Banana Blossom Is the Vegan Fish Substitute That’s Good For Your Heart

Photo: Stocksy/Ivan Solisivan Solis
Whole Foods just released its first-ever plant-based trend predictions, calling out the foods its Trend Council says are about to take over the aisles—and beyond. Some things, like gourmet vegan cheese and plant-based meat, have been migrating from fringe to mainstream in recent years. But there's one trend on the list that may surprise even the most in-the-know plant-based eaters: banana blossoms, a vegan seafood alternative with a flaky texture and plenty of health benefits.

Parker Brody, the senior global category merchant for plant-based at Whole Foods Market, says brands are using ingredients such as legumes and banana blossoms to replicate the delicate texture of fish, specifically naming Upton's Natural Banana Blossom ($3) as one to look for on store shelves. "The purpose of substituting banana blossom for fish is similar to substituting jackfruit for pulled pork," Brody says.

Experts In This Article
  • Melissa Rifkin, MS, RD, New York-based registered dietitian
  • Parker Brody, Parker Brody is the senior global category merchant for plant-based at Whole Foods, based in Austin, Texas. Previously, Parker was a Manager, Seasonal Planning at Golf Galaxy.
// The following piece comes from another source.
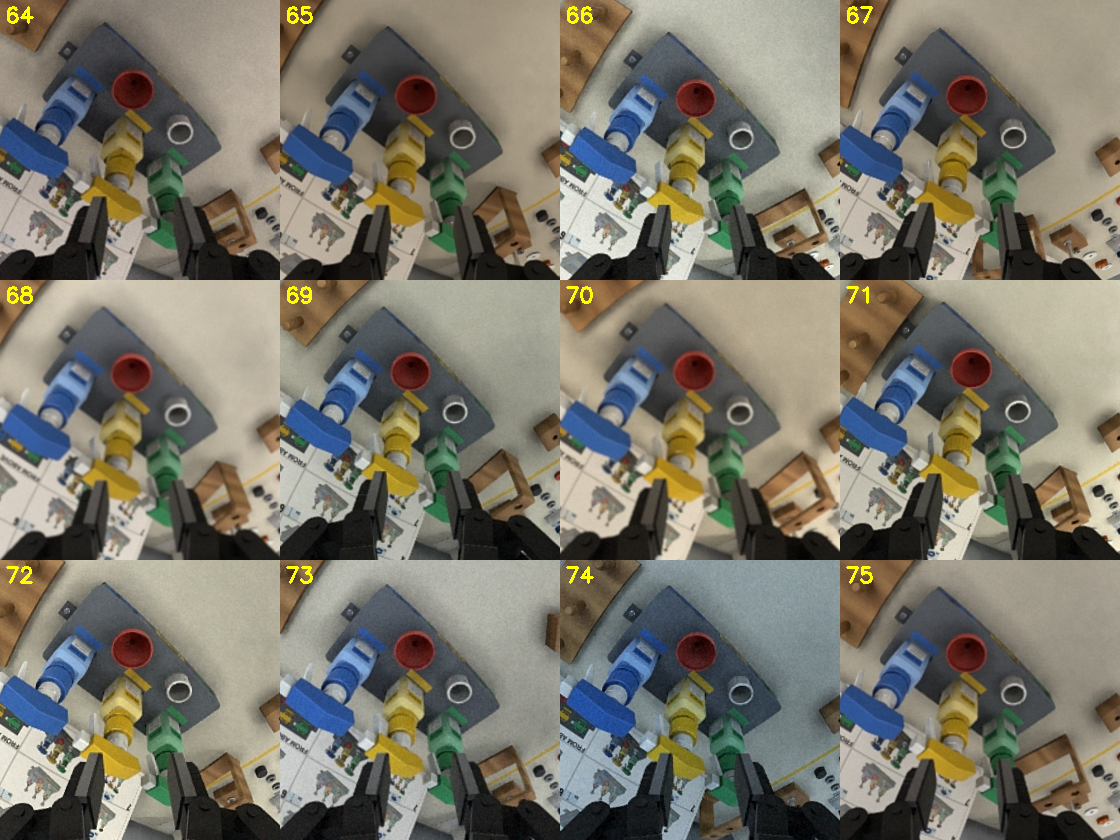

Never heard of banana blossoms? Below, Brody and Melissa Rifkin, RD, explain what they are, how they're being used, and the nutritional benefits.

What exactly are banana blossoms?

"Banana blossoms are exactly what they sound like: blossoms from a banana tree," says Rifkin. Brody explains that banana blossoms are specifically the fleshy flowers that grow at the end of banana fruit clusters. "They're the flower that forms before they blossom and turn into bananas."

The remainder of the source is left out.